Another savory breakfast recipe? I clearly just can’t contain myself. Savory breakfasts are under-rated and there are just too many good recipes for me to stop. Recently there has been a trend in eating oatmeal. And we’re not talking the dinosaur egg oatmeal that I ate as a kid (although I loved that stuff), we’re talking normal oats. All over pinterest you can find recipes for overnight oats. I’ve tried several of these and many are delicious, but I got tired of the sweet combinations of oats, and wanted to try making them savory! Which meant I could of course pair them with all kinds of yummy vegetables.
To make the oatmeal “savory” I’ve cooked it in chicken broth. Vegetable broth can be used as well if you are vegetarian or if thats what you have on hand. The oatmeal soaks up that flavor giving it a delicious, salty taste. If you want the oatmeal to have a more subtle salty flavor then you can do half chicken broth, half water. Adapt it however you want. Also, I only cook 1/3 cup dry oatmeal for this recipe. Most oatmeal recipes for a single serving call for 1/2 cup dry oatmeal, but I find that for me its a little much. So, I like closer to 1/3 cup, but if you like more, cook more. The liquid needed is just twice the amount of oatmeal used.

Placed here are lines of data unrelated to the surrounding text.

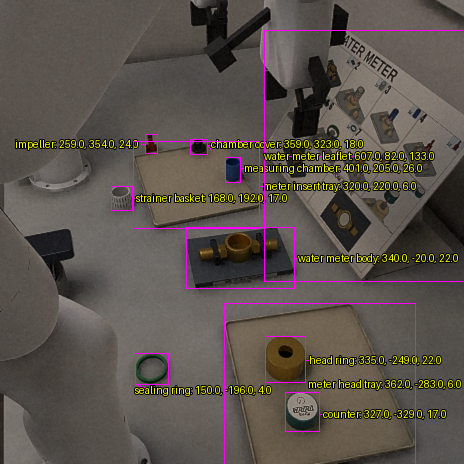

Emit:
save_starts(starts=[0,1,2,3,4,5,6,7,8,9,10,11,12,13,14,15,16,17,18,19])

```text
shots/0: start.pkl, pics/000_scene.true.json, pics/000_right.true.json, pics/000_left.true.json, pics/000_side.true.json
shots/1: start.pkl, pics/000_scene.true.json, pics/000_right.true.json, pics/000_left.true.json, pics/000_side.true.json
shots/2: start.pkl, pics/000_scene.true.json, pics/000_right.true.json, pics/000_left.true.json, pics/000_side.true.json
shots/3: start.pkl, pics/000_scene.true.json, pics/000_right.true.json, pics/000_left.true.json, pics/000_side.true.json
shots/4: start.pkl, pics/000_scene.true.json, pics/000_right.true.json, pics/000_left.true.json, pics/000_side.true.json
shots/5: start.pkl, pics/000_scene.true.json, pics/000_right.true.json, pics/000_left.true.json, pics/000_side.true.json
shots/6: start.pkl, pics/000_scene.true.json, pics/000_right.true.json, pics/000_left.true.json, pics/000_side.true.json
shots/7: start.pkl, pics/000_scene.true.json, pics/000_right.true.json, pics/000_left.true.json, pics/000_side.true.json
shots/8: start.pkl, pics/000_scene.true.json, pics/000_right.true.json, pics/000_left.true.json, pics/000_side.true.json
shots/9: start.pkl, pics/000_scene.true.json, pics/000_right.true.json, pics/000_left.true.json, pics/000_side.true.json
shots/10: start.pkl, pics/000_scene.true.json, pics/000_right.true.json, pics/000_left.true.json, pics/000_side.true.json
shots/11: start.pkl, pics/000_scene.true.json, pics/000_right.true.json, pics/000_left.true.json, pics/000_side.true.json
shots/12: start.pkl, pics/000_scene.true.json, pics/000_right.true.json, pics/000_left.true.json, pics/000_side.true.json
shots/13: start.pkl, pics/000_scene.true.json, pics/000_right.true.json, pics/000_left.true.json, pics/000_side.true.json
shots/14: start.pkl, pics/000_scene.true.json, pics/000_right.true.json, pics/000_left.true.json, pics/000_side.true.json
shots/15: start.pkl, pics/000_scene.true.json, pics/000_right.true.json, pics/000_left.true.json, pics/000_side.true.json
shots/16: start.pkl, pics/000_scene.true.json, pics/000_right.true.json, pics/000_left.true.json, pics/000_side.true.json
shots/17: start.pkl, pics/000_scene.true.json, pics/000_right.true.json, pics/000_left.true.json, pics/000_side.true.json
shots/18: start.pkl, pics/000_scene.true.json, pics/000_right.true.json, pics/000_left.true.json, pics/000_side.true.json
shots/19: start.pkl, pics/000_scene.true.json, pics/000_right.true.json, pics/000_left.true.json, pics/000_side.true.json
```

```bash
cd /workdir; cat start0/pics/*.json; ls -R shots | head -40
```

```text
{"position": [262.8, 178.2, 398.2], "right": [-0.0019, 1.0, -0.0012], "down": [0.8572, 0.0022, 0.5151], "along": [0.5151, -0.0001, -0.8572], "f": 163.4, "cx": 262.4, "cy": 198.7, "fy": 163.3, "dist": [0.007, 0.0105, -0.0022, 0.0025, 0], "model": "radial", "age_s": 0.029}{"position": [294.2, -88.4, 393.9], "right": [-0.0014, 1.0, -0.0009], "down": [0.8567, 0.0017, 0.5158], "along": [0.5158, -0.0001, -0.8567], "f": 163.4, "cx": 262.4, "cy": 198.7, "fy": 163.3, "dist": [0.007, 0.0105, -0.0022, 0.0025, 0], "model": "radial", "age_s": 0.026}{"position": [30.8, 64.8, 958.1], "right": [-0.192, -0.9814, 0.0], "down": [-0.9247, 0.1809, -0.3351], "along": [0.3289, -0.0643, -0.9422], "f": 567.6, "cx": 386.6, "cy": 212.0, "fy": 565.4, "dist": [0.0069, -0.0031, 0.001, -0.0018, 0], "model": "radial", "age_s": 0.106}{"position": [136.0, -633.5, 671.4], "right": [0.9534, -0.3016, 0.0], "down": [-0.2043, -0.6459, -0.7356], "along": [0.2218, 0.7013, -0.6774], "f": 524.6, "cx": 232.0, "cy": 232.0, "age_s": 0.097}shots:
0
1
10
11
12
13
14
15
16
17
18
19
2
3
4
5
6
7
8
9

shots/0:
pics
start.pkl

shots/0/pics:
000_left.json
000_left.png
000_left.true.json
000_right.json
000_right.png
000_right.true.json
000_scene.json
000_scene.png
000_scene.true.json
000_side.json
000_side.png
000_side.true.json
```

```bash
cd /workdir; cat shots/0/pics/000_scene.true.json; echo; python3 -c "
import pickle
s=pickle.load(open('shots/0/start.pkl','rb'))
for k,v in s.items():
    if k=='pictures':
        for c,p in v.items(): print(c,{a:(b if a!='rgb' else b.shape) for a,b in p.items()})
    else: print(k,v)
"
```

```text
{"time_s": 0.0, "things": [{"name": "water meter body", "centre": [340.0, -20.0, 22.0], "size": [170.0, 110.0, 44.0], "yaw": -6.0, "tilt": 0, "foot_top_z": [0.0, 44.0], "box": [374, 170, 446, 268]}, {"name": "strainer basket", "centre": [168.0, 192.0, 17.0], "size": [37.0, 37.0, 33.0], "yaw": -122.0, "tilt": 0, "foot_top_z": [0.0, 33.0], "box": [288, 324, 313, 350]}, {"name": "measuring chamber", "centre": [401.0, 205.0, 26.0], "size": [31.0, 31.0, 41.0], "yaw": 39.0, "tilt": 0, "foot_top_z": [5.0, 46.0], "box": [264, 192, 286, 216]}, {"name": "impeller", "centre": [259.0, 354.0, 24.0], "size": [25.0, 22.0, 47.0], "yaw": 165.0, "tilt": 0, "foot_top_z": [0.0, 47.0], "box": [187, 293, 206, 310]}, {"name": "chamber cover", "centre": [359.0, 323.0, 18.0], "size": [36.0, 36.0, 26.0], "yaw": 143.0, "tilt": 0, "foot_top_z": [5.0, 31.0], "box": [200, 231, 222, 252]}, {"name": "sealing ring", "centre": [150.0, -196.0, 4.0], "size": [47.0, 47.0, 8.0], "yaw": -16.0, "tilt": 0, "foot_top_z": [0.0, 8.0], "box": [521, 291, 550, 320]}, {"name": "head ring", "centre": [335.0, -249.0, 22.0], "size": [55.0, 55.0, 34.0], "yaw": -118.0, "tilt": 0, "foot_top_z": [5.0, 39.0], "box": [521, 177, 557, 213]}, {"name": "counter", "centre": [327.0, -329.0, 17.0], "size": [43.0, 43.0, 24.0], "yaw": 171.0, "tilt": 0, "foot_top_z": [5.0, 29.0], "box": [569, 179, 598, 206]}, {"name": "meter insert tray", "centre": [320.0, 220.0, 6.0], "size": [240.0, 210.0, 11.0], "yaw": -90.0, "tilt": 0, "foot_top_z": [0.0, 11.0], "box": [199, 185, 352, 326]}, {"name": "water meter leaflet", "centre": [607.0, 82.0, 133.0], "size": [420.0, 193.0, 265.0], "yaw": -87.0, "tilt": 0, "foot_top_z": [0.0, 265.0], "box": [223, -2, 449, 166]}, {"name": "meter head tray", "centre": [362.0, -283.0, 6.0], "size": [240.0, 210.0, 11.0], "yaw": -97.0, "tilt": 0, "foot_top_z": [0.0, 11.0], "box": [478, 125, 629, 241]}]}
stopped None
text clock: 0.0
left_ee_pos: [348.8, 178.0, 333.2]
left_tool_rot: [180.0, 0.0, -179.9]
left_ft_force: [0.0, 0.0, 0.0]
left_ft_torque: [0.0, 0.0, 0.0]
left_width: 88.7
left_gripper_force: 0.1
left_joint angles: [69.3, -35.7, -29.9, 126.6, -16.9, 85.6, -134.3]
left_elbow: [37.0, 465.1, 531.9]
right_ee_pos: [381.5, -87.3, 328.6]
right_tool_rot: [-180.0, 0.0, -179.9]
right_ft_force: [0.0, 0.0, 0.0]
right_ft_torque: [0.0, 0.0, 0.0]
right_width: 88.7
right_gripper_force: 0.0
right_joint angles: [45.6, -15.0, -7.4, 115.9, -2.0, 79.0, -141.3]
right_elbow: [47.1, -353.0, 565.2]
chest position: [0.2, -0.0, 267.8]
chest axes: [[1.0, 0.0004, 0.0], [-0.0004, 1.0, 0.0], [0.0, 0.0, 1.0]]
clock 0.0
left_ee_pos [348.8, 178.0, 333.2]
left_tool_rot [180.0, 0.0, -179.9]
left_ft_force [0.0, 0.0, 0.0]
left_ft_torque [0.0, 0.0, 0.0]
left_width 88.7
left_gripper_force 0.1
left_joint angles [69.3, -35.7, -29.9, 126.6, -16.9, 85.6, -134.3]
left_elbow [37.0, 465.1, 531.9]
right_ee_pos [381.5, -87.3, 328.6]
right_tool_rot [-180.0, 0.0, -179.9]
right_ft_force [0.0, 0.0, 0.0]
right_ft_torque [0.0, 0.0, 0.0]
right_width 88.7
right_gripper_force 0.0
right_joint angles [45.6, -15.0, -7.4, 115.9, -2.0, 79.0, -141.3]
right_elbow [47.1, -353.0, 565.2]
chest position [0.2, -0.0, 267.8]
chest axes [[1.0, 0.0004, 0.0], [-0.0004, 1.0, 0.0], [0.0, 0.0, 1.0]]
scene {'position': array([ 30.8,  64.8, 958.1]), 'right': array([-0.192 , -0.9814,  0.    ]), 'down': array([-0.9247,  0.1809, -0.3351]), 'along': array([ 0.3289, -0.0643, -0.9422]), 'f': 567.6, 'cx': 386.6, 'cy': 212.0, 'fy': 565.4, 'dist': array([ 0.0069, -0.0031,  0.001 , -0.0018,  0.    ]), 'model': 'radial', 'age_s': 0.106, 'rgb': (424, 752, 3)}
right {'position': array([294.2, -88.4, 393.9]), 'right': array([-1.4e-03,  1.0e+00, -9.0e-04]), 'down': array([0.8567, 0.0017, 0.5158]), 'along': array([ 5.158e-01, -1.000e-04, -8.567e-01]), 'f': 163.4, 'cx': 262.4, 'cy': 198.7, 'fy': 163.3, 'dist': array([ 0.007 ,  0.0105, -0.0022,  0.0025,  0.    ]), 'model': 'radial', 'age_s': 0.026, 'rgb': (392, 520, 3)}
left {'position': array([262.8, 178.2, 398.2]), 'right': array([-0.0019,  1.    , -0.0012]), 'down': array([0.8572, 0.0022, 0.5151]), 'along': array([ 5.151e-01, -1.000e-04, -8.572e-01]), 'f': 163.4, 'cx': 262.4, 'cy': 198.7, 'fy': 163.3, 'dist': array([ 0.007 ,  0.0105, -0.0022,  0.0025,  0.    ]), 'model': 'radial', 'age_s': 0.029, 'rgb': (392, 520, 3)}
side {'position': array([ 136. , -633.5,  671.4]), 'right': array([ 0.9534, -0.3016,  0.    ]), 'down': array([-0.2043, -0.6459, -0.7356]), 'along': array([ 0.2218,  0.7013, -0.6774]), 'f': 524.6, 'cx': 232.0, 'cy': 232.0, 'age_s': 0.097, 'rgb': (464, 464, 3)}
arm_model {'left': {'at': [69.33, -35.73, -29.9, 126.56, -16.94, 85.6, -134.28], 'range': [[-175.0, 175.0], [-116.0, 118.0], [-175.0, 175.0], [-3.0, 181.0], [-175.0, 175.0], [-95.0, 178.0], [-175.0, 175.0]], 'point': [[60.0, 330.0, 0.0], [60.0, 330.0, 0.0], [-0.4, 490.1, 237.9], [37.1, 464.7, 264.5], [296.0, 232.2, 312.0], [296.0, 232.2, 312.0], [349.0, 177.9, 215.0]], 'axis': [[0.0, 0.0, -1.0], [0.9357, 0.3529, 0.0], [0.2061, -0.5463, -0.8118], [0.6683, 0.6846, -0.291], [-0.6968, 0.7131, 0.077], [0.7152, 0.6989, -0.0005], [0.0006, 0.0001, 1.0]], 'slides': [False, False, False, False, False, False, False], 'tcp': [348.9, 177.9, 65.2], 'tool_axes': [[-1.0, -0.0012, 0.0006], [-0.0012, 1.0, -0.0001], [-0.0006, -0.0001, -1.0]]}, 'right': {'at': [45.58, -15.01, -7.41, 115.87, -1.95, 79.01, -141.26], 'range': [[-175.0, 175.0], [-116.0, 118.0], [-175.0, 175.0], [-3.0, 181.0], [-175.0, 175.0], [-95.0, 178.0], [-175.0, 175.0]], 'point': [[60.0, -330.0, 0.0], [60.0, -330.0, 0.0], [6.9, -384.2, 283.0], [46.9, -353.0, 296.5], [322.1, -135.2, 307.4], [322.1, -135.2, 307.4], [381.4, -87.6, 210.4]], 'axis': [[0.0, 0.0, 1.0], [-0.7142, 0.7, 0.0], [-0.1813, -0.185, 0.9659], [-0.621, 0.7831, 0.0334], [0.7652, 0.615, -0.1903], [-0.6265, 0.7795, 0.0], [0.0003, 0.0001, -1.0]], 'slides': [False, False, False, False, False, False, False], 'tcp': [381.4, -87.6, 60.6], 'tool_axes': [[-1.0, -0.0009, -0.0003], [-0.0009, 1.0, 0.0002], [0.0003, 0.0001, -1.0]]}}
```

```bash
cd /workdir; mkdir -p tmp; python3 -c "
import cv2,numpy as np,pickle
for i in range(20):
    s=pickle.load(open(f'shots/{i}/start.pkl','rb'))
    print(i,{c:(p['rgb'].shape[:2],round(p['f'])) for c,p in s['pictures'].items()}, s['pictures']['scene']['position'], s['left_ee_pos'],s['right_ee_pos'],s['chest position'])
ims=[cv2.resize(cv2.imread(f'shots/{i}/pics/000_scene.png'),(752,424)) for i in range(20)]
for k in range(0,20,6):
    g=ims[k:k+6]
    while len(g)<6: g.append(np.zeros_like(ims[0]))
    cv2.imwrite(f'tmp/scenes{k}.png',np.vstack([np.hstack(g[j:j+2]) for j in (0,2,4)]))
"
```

As far as the vegetables go, they are flexible as well. They can be substituted for whatever you have on hand or whatever you prefer. I love zucchini and it sneaks its way into my breakfast often, which is ironic considering the fact that my least favorite food in preschool – elementary school was zucchini/yellow squash. I. Hated. It. On my first day of kindergarten this hatred let me bond with my teacher because she hated zucchini and so did I. My parents, being the good parents they are, would make us kids at least try all of the food on our plate, and we weren’t allowed to leave the dinner table until we did. This worked out quite well seeing as none of us are picky now, and few of us were picky when we were young. But when I was young I hated this rule, solely for the reason of zucchini. I remember sitting at the table for way too long, using every excuse I could to leave the table without touching that nasty green and yellow stuff that took up way too much of my plate. When I eventually prepared to take a bite I would drench the zucchini in barbecue sauce to try to mask the taste. My brother one time asked me, “would you like some zucchini with that barbecue sauce?”, and he was probably not exaggerating too much. Then when I would finally put it in my mouth I would make myself gag as I forced it down. Maybe I thought the more dramatic the experience was the less likely my parents were to make me try it the next time? Thankfully, much to my parents strength, they didn’t budge. And eventually I began to like zucchini. I even began to love it. Now I eat it several times a week. If that isn’t a miracle I’m not sure what is.
So if you have children that are picky, let this story be a story of hope. Even if your child is drenching their hated food in barbecue sauce, even if your child is gagging as they make the food go down, one day they might learn to love it.
In the meantime, make this dish. It will not disappoint.
- 1/3 cup oatmeal
- 2/3 cup chicken broth (vegetable broth works fine too)
- 1 tbsp chopped cilantro
- 1 egg
- 1/2 cup zucchini, thinly sliced
- 1/2 cup cherry tomatoes
- 1/2 an avocado
- parmesan cheese
- salt and pepper
Bring the chicken broth to a boil in a small sauce pan. Once boiling, add the oatmeal, reduce heat to medium-low, and let simmer for 6-8 minutes.
Meanwhile, cook zucchini in a frying pan until done. I like to leave mine until it gets a slight brown, giving it some texture. Cook egg in whatever way you prefer.
To assemble, put oats on the bottom of the bowl. Place vegetables and egg around/on top of oatmeal, and top with parmesan cheese, salt and pepper.